1. Bölüm

196 14 29
                                    

"İkinci aya göre bence fena durumda değilim."

Arelya umutla ablası İpek, eniştesi Selim ve en yakın arkadaşı Gizem'e baktı. Saat on ikiyi geçiyordu. O gün pastanede yoğun bir gündü. Siparişlerin tesliminden sonra hep beraber defterleri çıkarmış, hesap kitap işleriyle ilgilenmeye başlamışlardı. Arelya pastanesini açalı iki ay olmuştu. İşlerin iyi gittiği söylenemezdi ama kötü de gitmiyordu. Bazı günler yoğunluktan başını kaldıramasa da kimi zamanlar kara kara faturaları nasıl ödeyeceğini düşünüyordu. Bugün ise iki hissi aynı anda yaşamıştı. Pastanede arı gibi çalışmış akşamında ise son zamlarla birlikte muhasebe işine el atmaya karar vermişti.

"Arelya objektif ve gerçekçi olmanı rica ediyorum. Sen Harvard'da işletme okudun." Diye hatırlattı ablası İpek ona. Kahverengi kemik gözlükleri burnuna kadar inmişti. Önündeki faturalardan başını kaldırmadan gözlüklerinin üzerinden ona baktı.

"Bitirmedim." Diye hatırlattı Arelya da.

"Belli oluyor."

"Abla!" Arelya kızdı. Zaten yeterince gergindi. "Eğer yardımcı olmayacaksan, sadece iğneliyici konuşacaksan gidebilirsin."

"Kızlar yapmayın." Eniştesi Selim araya girdi. "Ben durumdan umutluyum. Bence Arelya bu işi halledecek. Ama mali müşavirle çalışmanı öneririm. Vergilerle ilgili hususu sana defalarca anlattım Arelya ama—"

"Of biliyorum, öğreneceğim." Dedi Arelya eniştesinin sözünü keserek. "Vergi ödemek çok saçma değil mi? Yani ben daha 24 yaşımdayım. Devletin bana bakması gerekmiyor mu? Neden ben her şeyin vergisini ödüyorum ki?" Bu hayıflanmaları en yakın dostu Gizem'i güldürse de hukuk fakültesinde araştırma görevlisi olan eniştesinde mimik oynamamıştı.

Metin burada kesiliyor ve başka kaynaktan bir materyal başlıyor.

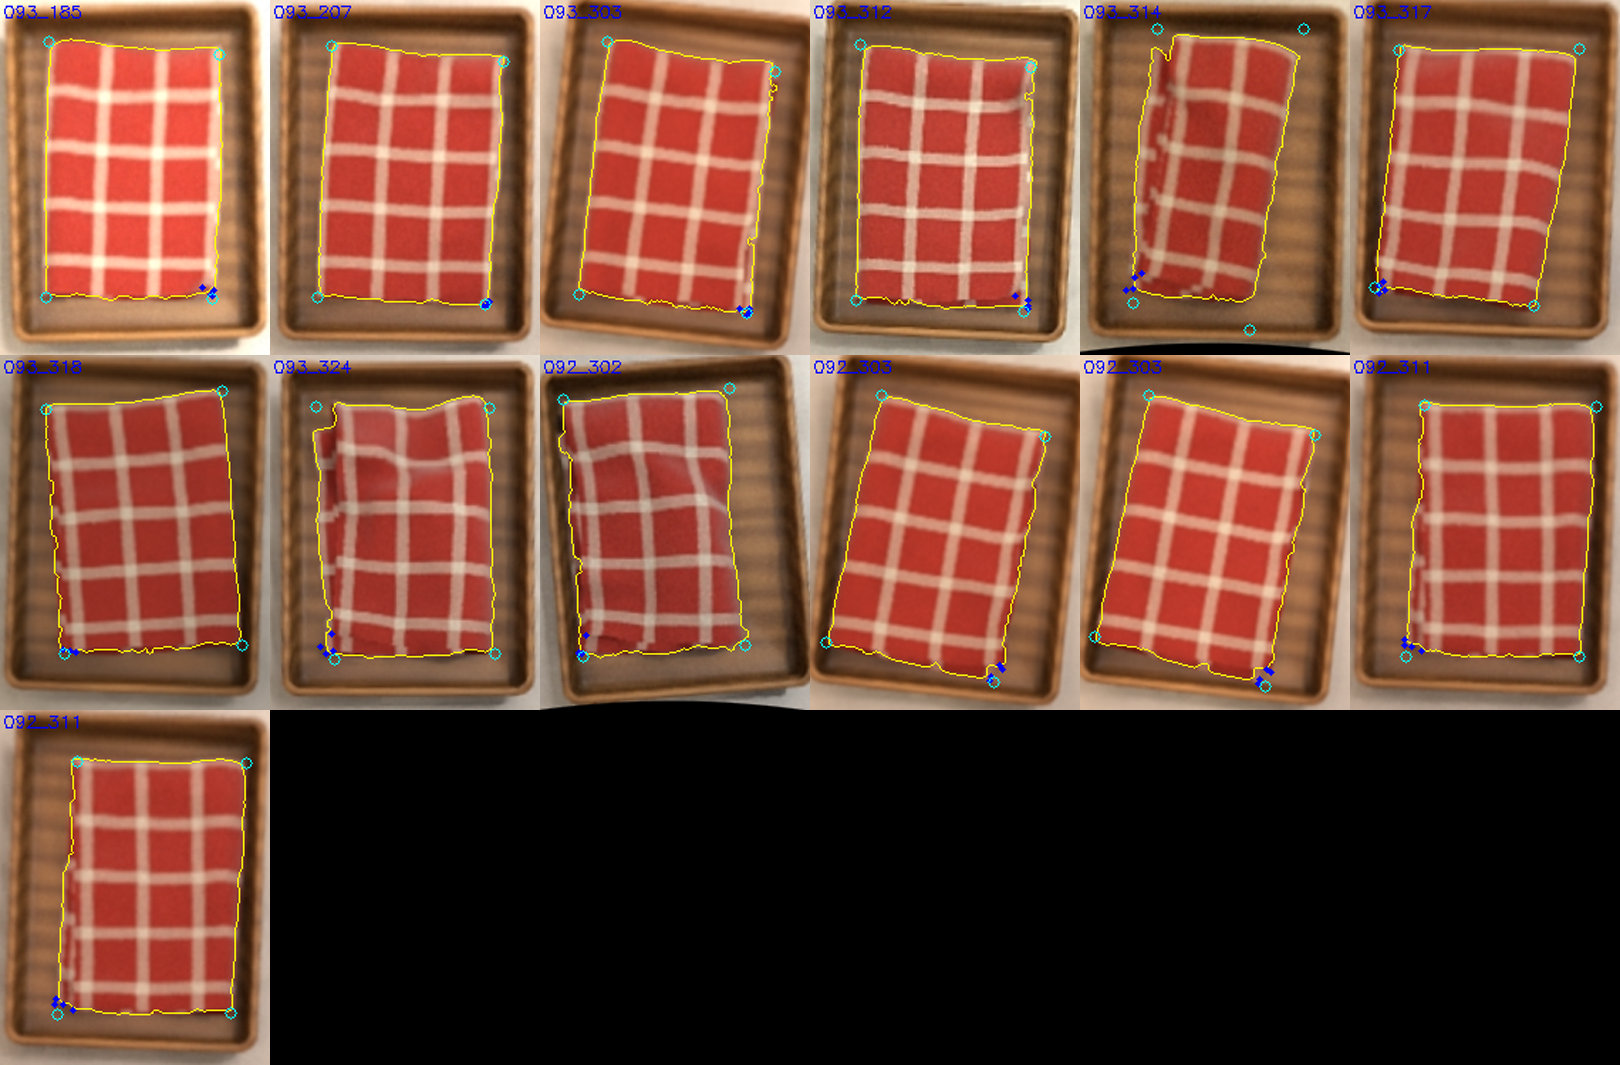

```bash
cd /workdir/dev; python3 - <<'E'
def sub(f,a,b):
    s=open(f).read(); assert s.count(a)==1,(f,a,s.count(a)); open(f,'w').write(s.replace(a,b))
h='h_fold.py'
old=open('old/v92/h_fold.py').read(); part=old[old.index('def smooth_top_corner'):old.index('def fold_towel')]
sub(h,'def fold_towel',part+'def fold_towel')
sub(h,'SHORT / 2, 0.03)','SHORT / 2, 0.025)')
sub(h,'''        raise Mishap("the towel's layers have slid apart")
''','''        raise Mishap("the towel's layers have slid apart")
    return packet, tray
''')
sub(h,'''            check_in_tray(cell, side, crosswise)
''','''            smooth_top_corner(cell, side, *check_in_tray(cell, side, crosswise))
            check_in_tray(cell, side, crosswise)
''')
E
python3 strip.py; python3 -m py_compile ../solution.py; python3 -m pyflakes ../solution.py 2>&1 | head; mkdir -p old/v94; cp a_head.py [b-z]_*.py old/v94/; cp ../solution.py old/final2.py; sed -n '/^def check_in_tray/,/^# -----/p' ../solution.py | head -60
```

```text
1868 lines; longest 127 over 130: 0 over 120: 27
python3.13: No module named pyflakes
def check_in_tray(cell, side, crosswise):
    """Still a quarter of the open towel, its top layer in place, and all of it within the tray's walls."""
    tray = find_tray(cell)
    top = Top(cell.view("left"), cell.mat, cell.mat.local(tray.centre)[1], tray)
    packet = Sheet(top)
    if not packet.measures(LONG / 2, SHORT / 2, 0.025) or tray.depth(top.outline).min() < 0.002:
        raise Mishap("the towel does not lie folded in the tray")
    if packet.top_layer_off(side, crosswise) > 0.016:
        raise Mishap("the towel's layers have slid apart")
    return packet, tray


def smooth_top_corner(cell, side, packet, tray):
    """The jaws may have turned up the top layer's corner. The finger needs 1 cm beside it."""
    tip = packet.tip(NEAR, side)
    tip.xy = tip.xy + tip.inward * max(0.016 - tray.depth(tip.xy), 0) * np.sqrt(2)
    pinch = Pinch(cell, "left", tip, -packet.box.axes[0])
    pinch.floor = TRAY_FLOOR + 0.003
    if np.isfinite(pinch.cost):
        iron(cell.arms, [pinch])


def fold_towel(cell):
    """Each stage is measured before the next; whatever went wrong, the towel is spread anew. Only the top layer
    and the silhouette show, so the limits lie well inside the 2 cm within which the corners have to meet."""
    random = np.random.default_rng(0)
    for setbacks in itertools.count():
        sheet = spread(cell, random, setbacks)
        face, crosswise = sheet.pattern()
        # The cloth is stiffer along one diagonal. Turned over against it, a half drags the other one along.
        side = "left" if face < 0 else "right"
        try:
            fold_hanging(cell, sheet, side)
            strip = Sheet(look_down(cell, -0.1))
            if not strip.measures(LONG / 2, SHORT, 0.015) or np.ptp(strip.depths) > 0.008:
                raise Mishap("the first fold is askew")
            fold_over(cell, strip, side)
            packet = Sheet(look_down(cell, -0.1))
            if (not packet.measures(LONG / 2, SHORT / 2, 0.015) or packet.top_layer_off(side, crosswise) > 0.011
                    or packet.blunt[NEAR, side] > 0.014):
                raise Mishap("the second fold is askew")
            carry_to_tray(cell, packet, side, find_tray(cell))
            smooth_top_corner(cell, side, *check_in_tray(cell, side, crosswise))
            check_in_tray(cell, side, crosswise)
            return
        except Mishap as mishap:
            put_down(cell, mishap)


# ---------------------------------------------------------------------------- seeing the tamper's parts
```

"Vergi kaçakçılığı ciddi bir suç Arelya. Kimse gözünün yaşına bakmaz. Affa da uğramıyor. Teröristler bile genel af ile tahliye olur, vergi kaçakçıları olamaz."

"Yuh! Nasıl bir ülkedeyiz ya? Sanırım pastanemi yanlış ülkede açtım. Ben Amerika'ya dönmek istiyorum." Ama bu espirisine de Gizem dışında kimse gülmedi.

"Babam iki gün dayanamaycağını düşünüyordu, şimdi vazgeçersen iki ay dayanmış olacaksın, bence fena değil." Dedi İpek imalj bir şekilde.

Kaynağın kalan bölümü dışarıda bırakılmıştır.